One of the limitations of early approaches used to study infectious organisms in disease is that planktonic (or single cell suspension) bacteria were employed. Although much of what we understand today came from the study of planktonic bacteria, it is now clear that bacteria in the clinical environment live more often as communities of microorganisms (biofilms) than as single cell suspensions. Bacteria within a biofilm differ from their planktonic counterparts in a number of ways. These differences include an inherent resistance to antimicrobial agents and the human immune system. Though much work has been done to address what role the biofilm mode of growth plays in resistance to antimicrobial agents, less work has been published investigating the role of biofilm resistance to the human immune system. Additionally, there have been very few studies addressing the host response to polymicrobial biofilms as are common in periodontal diseases. This FOA will address the gap in current knowledge and will determine the host response to developing polymicrobial biofilms.
The goal of this FOA is to promote 1) a better understanding of host response to biofilms; 2)characterization and effectiveness of the humoral and cellular responses to oral biofilms; 3)evaluation and enhancement of the role of the saliva and innate immune system (for example, complement, defensins, lysozyme) in prevention or elimination of oral biofilms; 4) role and evaluation of antigen presentation mechanisms by dendritic cells, macrophages etc; sex, gender or age related issues involved in the host response to biofilms; 5)evaluation of the genomics and proteomics aspects responsible for enhanced proinflammatory response in the host; and 6) evaluation of polymicrobial induction of cytokines and chemokines in the oral cavity of healthy and patients with periodontal disease.
RESEARCH TOPICS:
Human subject research, as well as the use of appropriate animal models, is acceptable. Examples of research topics are listed below; however the list should not be construed as complete or restrictive. Applicants are encouraged to propose other topics that address the overall goal of this initiative, which is to advance the understanding of the host response to oral biofilms, and the means to control them.
• Studies of host immune responses, both innate and adaptive, to biofilms
• Studies on signaling pathways activated during host-biofilm interaction
• Studies on the role and evaluation of antigen presentation mechanisms involved in the host response to oral biofilms
• Development of improved imaging of immune responses of oral biofilms in situ
• Development of better immunological probes for real-time analysis of oral biofilms
• Development of high throughput methods to identify host immunologic factors that are differentially expressed in oral biofilms
• Development of novel immunological approaches to control pathogenic bacteria by, for example, devising host strategies that favor growth of non-pathogenic microorganisms in biofilm communities
• Development of mathematical models and computer simulations of immune response to oral biofilms
• Sex, gender or age related issues involved in the host response to biofilm, preventition and treatment.

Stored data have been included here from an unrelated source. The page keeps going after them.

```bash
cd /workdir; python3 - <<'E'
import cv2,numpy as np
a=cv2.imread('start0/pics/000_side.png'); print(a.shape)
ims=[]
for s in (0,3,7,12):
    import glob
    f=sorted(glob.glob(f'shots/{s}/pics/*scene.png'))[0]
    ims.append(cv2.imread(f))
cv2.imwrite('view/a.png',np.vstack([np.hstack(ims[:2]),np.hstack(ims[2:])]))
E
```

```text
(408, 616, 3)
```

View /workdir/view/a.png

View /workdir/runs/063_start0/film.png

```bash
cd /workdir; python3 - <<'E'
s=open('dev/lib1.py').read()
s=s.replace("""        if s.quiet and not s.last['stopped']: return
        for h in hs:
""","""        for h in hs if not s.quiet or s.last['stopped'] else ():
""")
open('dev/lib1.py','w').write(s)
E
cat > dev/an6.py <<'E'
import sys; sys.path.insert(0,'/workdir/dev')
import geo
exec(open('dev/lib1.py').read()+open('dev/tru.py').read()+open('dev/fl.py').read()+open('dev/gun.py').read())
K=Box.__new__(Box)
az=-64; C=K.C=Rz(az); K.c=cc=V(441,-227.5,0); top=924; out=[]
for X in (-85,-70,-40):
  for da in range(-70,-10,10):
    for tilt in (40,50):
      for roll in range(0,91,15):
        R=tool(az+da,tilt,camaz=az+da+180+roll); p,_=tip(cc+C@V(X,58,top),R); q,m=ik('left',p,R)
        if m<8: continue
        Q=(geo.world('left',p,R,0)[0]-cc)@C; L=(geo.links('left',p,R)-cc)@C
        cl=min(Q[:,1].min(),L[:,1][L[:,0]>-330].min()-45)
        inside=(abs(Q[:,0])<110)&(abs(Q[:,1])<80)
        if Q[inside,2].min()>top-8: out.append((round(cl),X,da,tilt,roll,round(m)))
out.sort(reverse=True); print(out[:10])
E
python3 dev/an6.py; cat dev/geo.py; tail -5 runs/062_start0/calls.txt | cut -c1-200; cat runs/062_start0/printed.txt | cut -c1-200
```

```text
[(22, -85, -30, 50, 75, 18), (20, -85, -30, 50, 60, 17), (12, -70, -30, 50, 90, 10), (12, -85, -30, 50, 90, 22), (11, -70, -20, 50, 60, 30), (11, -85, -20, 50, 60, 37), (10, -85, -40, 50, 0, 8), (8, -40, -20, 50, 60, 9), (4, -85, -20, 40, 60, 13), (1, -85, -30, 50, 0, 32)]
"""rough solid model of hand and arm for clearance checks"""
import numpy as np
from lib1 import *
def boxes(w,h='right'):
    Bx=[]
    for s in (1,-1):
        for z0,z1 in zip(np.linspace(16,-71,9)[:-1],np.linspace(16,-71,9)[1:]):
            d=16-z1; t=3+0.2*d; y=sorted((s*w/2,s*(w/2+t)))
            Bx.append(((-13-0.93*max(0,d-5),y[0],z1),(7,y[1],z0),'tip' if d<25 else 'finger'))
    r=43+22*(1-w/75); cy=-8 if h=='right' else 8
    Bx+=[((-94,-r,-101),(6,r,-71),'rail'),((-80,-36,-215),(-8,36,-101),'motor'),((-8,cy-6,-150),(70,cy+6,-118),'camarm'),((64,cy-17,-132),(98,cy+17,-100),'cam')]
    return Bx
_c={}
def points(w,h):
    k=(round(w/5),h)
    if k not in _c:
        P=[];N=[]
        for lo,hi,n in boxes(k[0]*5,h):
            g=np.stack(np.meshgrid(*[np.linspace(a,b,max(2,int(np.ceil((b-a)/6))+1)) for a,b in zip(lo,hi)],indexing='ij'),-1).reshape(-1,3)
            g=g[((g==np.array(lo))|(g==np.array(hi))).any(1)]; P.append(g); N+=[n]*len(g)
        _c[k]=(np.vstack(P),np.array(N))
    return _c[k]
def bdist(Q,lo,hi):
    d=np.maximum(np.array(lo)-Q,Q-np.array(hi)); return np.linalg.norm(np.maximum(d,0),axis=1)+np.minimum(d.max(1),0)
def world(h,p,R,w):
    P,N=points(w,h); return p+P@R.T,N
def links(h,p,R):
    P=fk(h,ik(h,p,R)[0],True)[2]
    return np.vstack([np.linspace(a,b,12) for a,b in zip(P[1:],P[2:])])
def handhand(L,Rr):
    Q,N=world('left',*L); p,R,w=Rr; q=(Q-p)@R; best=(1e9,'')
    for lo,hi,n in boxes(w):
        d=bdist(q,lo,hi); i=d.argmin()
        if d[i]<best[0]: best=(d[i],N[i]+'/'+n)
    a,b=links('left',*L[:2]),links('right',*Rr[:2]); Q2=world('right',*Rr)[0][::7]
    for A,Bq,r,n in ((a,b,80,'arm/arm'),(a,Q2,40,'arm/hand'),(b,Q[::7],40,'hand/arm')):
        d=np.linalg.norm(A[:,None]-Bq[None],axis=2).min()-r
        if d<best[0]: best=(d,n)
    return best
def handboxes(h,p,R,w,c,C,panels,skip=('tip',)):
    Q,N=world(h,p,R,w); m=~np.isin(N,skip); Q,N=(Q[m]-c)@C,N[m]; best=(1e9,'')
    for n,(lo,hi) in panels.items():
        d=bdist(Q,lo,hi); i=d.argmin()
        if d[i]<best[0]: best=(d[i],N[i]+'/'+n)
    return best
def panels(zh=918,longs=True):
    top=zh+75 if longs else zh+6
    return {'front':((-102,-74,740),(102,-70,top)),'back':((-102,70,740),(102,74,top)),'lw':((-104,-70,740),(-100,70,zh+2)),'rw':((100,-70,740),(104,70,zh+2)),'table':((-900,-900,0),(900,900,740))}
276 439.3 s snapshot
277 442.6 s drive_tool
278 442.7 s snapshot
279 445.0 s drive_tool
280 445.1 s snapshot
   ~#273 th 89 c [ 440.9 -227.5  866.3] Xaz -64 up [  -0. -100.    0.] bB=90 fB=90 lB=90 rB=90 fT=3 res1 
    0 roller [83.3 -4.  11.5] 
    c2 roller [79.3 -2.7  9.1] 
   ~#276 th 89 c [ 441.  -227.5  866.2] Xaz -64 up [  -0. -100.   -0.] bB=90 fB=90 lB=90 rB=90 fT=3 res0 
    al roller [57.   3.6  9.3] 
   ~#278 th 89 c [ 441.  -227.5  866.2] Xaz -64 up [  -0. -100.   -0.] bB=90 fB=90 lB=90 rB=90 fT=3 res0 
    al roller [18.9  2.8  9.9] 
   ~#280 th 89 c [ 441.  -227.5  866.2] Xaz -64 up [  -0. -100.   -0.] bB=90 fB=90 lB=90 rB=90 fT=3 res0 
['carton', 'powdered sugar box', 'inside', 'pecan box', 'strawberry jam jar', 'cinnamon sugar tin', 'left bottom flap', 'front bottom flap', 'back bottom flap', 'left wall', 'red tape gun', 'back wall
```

CURRENT PORTFOLIO OVERVIEW:
Currently, NIDCR is not supporting any studies on the host response to biofilms in animals or humans. However, there are related programs involving oral immunology, biophysics and biodynamic and development of oral biofilms. Applicants are encouraged to partner with centers conducting research in such areas like- immunology, microbiology, tissue engineering etc.
FUNDING MECHANISMS:
This initiative will utilize the R01 and R21 mechanisms.